Giving a Grizzly Bear a Root Canal


The Editors

A grizzly bear needed a root canal, so we called a consulting dentist who used to be the zoo director’s dentist. He had bugged the director for a long time to see if the veterinarians needed any help.

When he and another dentist, a buddy of his, showed up, I put the X-ray up on the box. The abscessed tooth was about six to eight inches long. Those two guys looked at the X-ray, going, “Oh, my God.” This was beyond anything they’d ever done in their lives.

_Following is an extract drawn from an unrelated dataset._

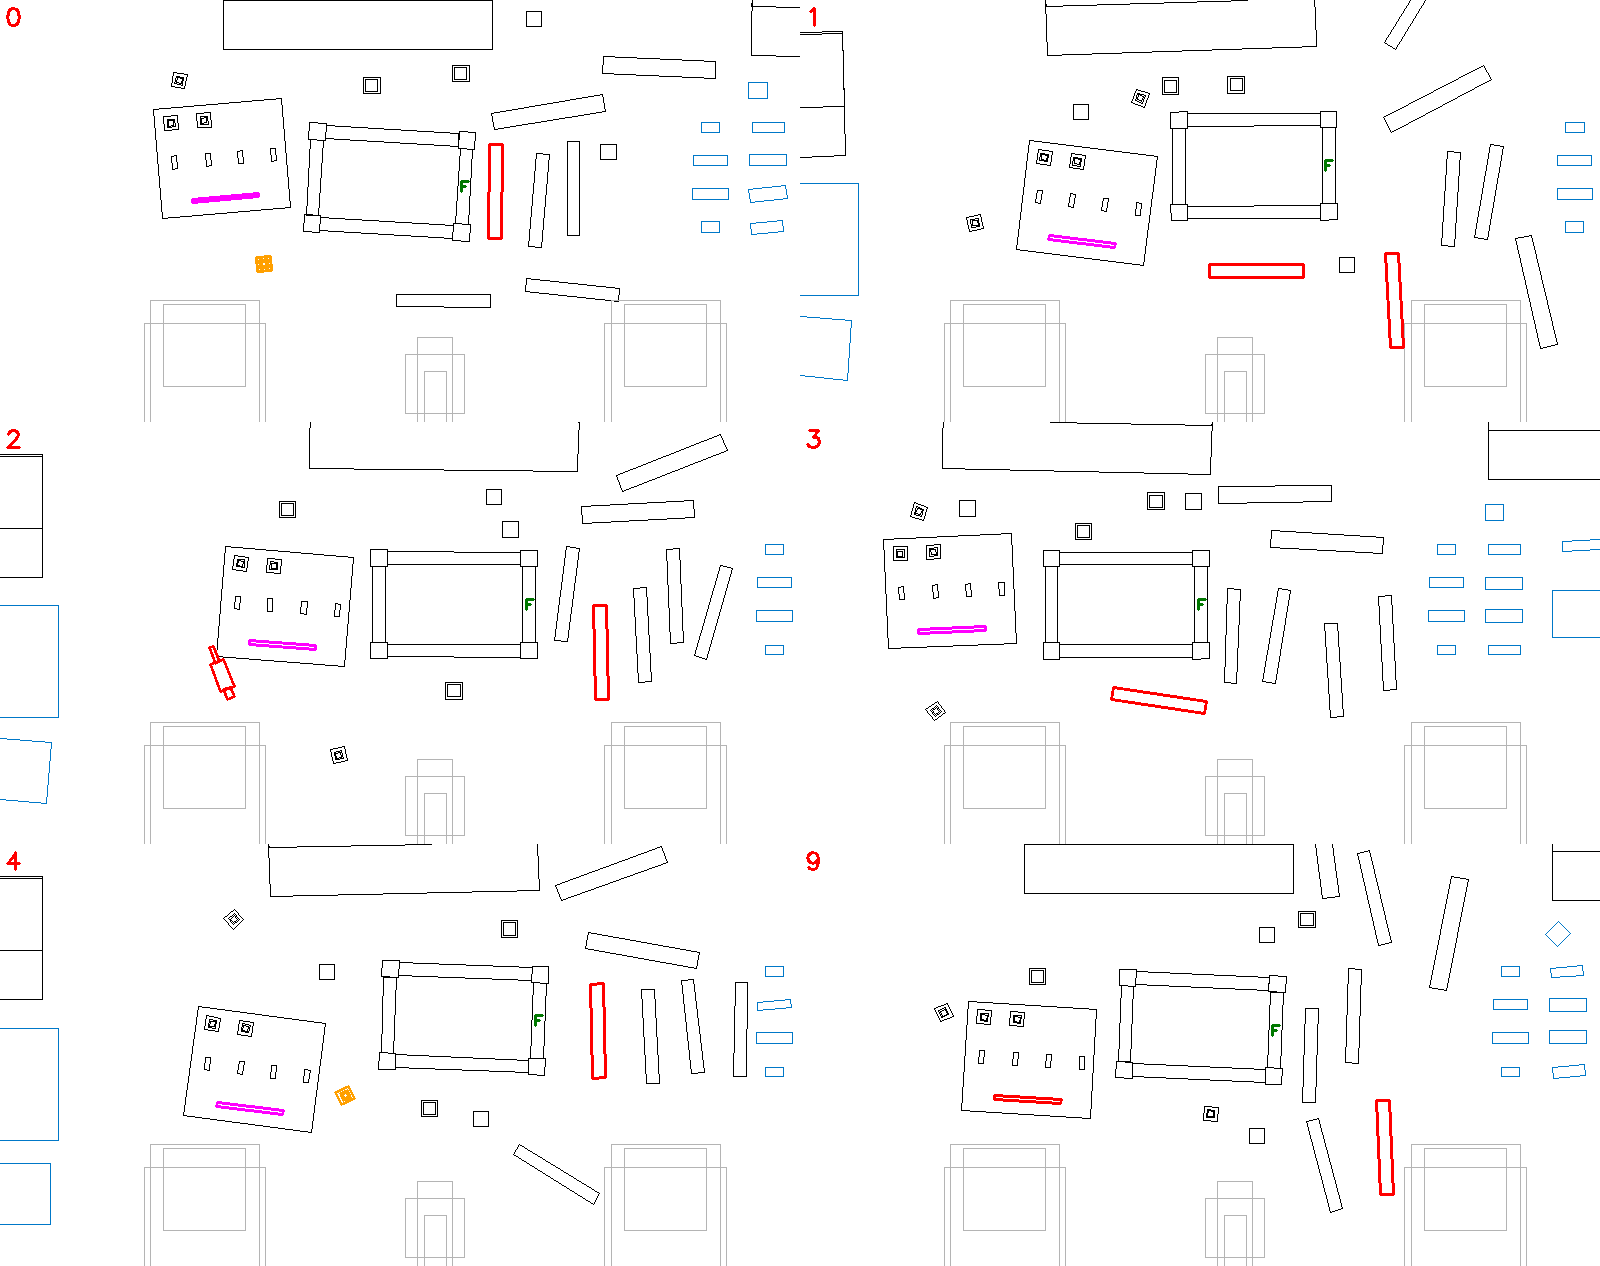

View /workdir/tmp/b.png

At the time, we didn’t have the new hospital, so we went up to the bear den. “I will handle the anesthesia,” I said. “You guys need to do the dental work.”

We use a capture pistol to immobilize the animals with a combination of drugs — your typical cat, dog and horse drugs. When you dart bears, because they have a huge fat layer, you have to use a really long needle, a 3-inch needle.

You have to dart ’em over the shoulders, because if you dart ’em in the butt, they’ve got so much fat, the needle won’t penetrate and give you a good intramuscular injection, and they don’t fall asleep. They’re kind of in a twilight zone. The last thing you want to do is walk into the cage and have a bear stand up on you because he’s not really asleep.

We test the depth of anesthesia before we open the cage door. Most people are a little shocked by this, but I’ll take a scrub brush or a broom and whack ’em as hard as I can. If they don’t take the end of the broom off, then it’s probably safe to open the door.

After they’re asleep, it takes eight people to move a bear. Saying they weigh 600 or 800 pounds doesn’t really make an impression, until you realize their feet are 8 inches wide! This bear’s head is bigger than if you balled yourself up!

We use mouth gags, metal spring-loaded things that keep the mouth open. Then we intubate the bear and put him on gas anesthesia. We’ll put an IV in him, so if there’s an emergency, we’ve got a line in to run fluids to him.

It was July, it was hot, it was humid, it was miserable. These two dentists are working up a sweat like you wouldn’t believe. It was work.

They actually had to do the tooth in a couple of parts, because the tooth curved so badly. So the bear, Warren, still has a little tiny spot on one of his teeth, where they had to drill. We used Hedstrom files, a spiral wire that your dentist puts inside the root of the tooth to pull the pulp out.

I’d had those files fused onto a stainless steel bone pin, so they were about 10 inches long.
We must have worked on that bear for four or five hours. We came back, and these poor guys were drenched with sweat. I apologized to them. The consulting dentist looked at me and said, “I’ve been a dentist 50 years. This is the most fun I’ve ever had in my life!”